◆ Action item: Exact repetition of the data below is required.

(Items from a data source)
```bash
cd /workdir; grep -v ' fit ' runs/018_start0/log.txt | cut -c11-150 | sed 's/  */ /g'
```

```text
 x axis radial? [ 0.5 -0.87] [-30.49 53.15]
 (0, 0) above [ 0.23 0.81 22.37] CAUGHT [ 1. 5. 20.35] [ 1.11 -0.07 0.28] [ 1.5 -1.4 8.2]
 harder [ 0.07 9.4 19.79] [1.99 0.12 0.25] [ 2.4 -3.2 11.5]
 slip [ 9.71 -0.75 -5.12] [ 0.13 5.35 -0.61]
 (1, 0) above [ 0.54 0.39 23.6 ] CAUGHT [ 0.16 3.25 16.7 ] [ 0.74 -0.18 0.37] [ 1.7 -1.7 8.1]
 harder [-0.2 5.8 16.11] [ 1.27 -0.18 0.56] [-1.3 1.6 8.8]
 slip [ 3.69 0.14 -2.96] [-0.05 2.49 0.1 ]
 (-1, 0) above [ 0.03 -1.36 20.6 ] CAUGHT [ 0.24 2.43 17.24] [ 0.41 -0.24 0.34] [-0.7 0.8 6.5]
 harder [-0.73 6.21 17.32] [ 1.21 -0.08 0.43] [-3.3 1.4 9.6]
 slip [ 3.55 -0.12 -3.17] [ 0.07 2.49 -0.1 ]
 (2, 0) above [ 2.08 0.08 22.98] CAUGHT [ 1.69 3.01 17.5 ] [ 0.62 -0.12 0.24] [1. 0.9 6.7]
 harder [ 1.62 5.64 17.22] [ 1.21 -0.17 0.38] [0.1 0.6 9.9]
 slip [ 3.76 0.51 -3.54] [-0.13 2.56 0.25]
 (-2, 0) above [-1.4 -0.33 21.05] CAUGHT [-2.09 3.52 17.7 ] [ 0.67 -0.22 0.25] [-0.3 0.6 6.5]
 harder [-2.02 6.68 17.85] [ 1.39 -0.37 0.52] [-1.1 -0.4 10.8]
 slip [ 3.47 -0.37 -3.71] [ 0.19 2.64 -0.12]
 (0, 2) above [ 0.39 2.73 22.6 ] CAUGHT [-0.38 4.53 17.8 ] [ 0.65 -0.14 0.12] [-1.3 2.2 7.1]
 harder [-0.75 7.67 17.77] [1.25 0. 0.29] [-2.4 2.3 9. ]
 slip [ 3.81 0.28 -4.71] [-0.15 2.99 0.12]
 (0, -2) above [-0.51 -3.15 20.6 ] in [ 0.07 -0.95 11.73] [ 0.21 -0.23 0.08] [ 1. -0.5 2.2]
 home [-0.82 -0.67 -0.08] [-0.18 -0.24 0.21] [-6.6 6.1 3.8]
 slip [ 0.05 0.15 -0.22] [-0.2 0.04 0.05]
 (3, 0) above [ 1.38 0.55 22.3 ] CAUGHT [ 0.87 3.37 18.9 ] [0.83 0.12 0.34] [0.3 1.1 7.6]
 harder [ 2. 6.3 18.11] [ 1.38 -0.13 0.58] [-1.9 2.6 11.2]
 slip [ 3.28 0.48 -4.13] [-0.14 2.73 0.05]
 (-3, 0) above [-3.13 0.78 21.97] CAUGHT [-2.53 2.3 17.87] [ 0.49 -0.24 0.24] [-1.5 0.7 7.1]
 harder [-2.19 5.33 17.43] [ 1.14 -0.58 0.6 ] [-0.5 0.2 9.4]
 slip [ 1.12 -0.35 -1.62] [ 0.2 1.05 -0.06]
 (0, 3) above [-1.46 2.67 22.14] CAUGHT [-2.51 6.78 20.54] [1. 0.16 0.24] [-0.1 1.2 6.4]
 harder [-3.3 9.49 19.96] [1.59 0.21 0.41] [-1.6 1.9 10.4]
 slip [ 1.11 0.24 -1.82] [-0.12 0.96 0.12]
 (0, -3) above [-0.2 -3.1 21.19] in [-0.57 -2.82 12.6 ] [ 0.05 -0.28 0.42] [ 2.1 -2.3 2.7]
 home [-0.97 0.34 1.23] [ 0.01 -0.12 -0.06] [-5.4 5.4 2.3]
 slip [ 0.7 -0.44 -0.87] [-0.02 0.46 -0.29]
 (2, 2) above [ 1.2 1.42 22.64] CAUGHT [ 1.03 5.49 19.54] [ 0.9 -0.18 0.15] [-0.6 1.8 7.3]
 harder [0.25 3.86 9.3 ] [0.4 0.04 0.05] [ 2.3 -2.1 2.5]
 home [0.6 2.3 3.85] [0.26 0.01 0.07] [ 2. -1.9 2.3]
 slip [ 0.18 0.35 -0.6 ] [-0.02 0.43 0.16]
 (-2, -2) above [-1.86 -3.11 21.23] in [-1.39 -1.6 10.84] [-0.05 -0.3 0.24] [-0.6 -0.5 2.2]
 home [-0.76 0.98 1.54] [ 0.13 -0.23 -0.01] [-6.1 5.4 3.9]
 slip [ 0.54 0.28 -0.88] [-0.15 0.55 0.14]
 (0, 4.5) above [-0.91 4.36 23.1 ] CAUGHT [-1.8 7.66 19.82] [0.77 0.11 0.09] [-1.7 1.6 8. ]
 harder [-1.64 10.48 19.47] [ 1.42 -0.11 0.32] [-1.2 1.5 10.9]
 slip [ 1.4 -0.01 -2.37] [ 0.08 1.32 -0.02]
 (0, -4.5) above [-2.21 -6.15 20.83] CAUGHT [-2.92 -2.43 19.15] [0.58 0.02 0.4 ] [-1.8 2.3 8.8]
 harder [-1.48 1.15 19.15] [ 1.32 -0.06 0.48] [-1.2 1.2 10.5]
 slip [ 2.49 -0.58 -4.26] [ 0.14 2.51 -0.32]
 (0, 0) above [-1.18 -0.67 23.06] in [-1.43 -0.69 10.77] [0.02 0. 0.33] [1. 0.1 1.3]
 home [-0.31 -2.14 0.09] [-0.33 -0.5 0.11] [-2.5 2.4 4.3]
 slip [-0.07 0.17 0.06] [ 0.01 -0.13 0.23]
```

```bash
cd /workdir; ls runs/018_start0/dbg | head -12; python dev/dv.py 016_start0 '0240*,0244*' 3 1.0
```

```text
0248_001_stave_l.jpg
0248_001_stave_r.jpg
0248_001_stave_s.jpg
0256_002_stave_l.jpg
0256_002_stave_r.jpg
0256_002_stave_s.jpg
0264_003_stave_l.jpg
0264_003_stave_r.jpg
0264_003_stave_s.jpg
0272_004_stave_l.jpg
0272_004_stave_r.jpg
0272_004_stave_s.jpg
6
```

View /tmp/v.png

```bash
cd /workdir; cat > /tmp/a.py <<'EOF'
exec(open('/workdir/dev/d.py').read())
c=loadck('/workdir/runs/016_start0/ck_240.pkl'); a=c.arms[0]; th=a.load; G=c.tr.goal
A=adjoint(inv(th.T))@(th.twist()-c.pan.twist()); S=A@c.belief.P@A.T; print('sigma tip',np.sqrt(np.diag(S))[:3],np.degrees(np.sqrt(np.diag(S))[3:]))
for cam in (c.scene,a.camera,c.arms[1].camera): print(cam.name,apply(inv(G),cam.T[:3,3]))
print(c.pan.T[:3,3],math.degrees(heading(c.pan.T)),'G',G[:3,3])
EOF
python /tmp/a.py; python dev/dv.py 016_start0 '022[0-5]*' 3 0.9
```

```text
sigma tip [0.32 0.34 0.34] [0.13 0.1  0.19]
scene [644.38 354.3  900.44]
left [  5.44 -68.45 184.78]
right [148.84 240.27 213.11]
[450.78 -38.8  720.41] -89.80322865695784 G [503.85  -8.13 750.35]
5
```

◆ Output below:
```bash
cd /workdir; grep -v ' fit ' runs/018_start0/log.txt | cut -c11-150 | sed 's/  */ /g'
```

```text
 x axis radial? [ 0.5 -0.87] [-30.49 53.15]
 (0, 0) above [ 0.23 0.81 22.37] CAUGHT [ 1. 5. 20.35] [ 1.11 -0.07 0.28] [ 1.5 -1.4 8.2]
 harder [ 0.07 9.4 19.79] [1.99 0.12 0.25] [ 2.4 -3.2 11.5]
 slip [ 9.71 -0.75 -5.12] [ 0.13 5.35 -0.61]
 (1, 0) above [ 0.54 0.39 23.6 ] CAUGHT [ 0.16 3.25 16.7 ] [ 0.74 -0.18 0.37] [ 1.7 -1.7 8.1]
 harder [-0.2 5.8 16.11] [ 1.27 -0.18 0.56] [-1.3 1.6 8.8]
 slip [ 3.69 0.14 -2.96] [-0.05 2.49 0.1 ]
 (-1, 0) above [ 0.03 -1.36 20.6 ] CAUGHT [ 0.24 2.43 17.24] [ 0.41 -0.24 0.34] [-0.7 0.8 6.5]
 harder [-0.73 6.21 17.32] [ 1.21 -0.08 0.43] [-3.3 1.4 9.6]
 slip [ 3.55 -0.12 -3.17] [ 0.07 2.49 -0.1 ]
 (2, 0) above [ 2.08 0.08 22.98] CAUGHT [ 1.69 3.01 17.5 ] [ 0.62 -0.12 0.24] [1. 0.9 6.7]
 harder [ 1.62 5.64 17.22] [ 1.21 -0.17 0.38] [0.1 0.6 9.9]
 slip [ 3.76 0.51 -3.54] [-0.13 2.56 0.25]
 (-2, 0) above [-1.4 -0.33 21.05] CAUGHT [-2.09 3.52 17.7 ] [ 0.67 -0.22 0.25] [-0.3 0.6 6.5]
 harder [-2.02 6.68 17.85] [ 1.39 -0.37 0.52] [-1.1 -0.4 10.8]
 slip [ 3.47 -0.37 -3.71] [ 0.19 2.64 -0.12]
 (0, 2) above [ 0.39 2.73 22.6 ] CAUGHT [-0.38 4.53 17.8 ] [ 0.65 -0.14 0.12] [-1.3 2.2 7.1]
 harder [-0.75 7.67 17.77] [1.25 0. 0.29] [-2.4 2.3 9. ]
 slip [ 3.81 0.28 -4.71] [-0.15 2.99 0.12]
 (0, -2) above [-0.51 -3.15 20.6 ] in [ 0.07 -0.95 11.73] [ 0.21 -0.23 0.08] [ 1. -0.5 2.2]
 home [-0.82 -0.67 -0.08] [-0.18 -0.24 0.21] [-6.6 6.1 3.8]
 slip [ 0.05 0.15 -0.22] [-0.2 0.04 0.05]
 (3, 0) above [ 1.38 0.55 22.3 ] CAUGHT [ 0.87 3.37 18.9 ] [0.83 0.12 0.34] [0.3 1.1 7.6]
 harder [ 2. 6.3 18.11] [ 1.38 -0.13 0.58] [-1.9 2.6 11.2]
 slip [ 3.28 0.48 -4.13] [-0.14 2.73 0.05]
 (-3, 0) above [-3.13 0.78 21.97] CAUGHT [-2.53 2.3 17.87] [ 0.49 -0.24 0.24] [-1.5 0.7 7.1]
 harder [-2.19 5.33 17.43] [ 1.14 -0.58 0.6 ] [-0.5 0.2 9.4]
 slip [ 1.12 -0.35 -1.62] [ 0.2 1.05 -0.06]
 (0, 3) above [-1.46 2.67 22.14] CAUGHT [-2.51 6.78 20.54] [1. 0.16 0.24] [-0.1 1.2 6.4]
 harder [-3.3 9.49 19.96] [1.59 0.21 0.41] [-1.6 1.9 10.4]
 slip [ 1.11 0.24 -1.82] [-0.12 0.96 0.12]
 (0, -3) above [-0.2 -3.1 21.19] in [-0.57 -2.82 12.6 ] [ 0.05 -0.28 0.42] [ 2.1 -2.3 2.7]
 home [-0.97 0.34 1.23] [ 0.01 -0.12 -0.06] [-5.4 5.4 2.3]
 slip [ 0.7 -0.44 -0.87] [-0.02 0.46 -0.29]
 (2, 2) above [ 1.2 1.42 22.64] CAUGHT [ 1.03 5.49 19.54] [ 0.9 -0.18 0.15] [-0.6 1.8 7.3]
 harder [0.25 3.86 9.3 ] [0.4 0.04 0.05] [ 2.3 -2.1 2.5]
 home [0.6 2.3 3.85] [0.26 0.01 0.07] [ 2. -1.9 2.3]
 slip [ 0.18 0.35 -0.6 ] [-0.02 0.43 0.16]
 (-2, -2) above [-1.86 -3.11 21.23] in [-1.39 -1.6 10.84] [-0.05 -0.3 0.24] [-0.6 -0.5 2.2]
 home [-0.76 0.98 1.54] [ 0.13 -0.23 -0.01] [-6.1 5.4 3.9]
 slip [ 0.54 0.28 -0.88] [-0.15 0.55 0.14]
 (0, 4.5) above [-0.91 4.36 23.1 ] CAUGHT [-1.8 7.66 19.82] [0.77 0.11 0.09] [-1.7 1.6 8. ]
 harder [-1.64 10.48 19.47] [ 1.42 -0.11 0.32] [-1.2 1.5 10.9]
 slip [ 1.4 -0.01 -2.37] [ 0.08 1.32 -0.02]
 (0, -4.5) above [-2.21 -6.15 20.83] CAUGHT [-2.92 -2.43 19.15] [0.58 0.02 0.4 ] [-1.8 2.3 8.8]
 harder [-1.48 1.15 19.15] [ 1.32 -0.06 0.48] [-1.2 1.2 10.5]
 slip [ 2.49 -0.58 -4.26] [ 0.14 2.51 -0.32]
 (0, 0) above [-1.18 -0.67 23.06] in [-1.43 -0.69 10.77] [0.02 0. 0.33] [1. 0.1 1.3]
 home [-0.31 -2.14 0.09] [-0.33 -0.5 0.11] [-2.5 2.4 4.3]
 slip [-0.07 0.17 0.06] [ 0.01 -0.13 0.23]
```

```bash
cd /workdir; ls runs/018_start0/dbg | head -12; python dev/dv.py 016_start0 '0240*,0244*' 3 1.0
```

```text
0248_001_stave_l.jpg
0248_001_stave_r.jpg
0248_001_stave_s.jpg
0256_002_stave_l.jpg
0256_002_stave_r.jpg
0256_002_stave_s.jpg
0264_003_stave_l.jpg
0264_003_stave_r.jpg
0264_003_stave_s.jpg
0272_004_stave_l.jpg
0272_004_stave_r.jpg
0272_004_stave_s.jpg
6
```

View /tmp/v.png

```bash
cd /workdir; cat > /tmp/a.py <<'EOF'
exec(open('/workdir/dev/d.py').read())
c=loadck('/workdir/runs/016_start0/ck_240.pkl'); a=c.arms[0]; th=a.load; G=c.tr.goal
A=adjoint(inv(th.T))@(th.twist()-c.pan.twist()); S=A@c.belief.P@A.T; print('sigma tip',np.sqrt(np.diag(S))[:3],np.degrees(np.sqrt(np.diag(S))[3:]))
for cam in (c.scene,a.camera,c.arms[1].camera): print(cam.name,apply(inv(G),cam.T[:3,3]))
print(c.pan.T[:3,3],math.degrees(heading(c.pan.T)),'G',G[:3,3])
EOF
python /tmp/a.py; python dev/dv.py 016_start0 '022[0-5]*' 3 0.9
```

```text
sigma tip [0.32 0.34 0.34] [0.13 0.1  0.19]
scene [644.38 354.3  900.44]
left [  5.44 -68.45 184.78]
right [148.84 240.27 213.11]
[450.78 -38.8  720.41] -89.80322865695784 G [503.85  -8.13 750.35]
5
```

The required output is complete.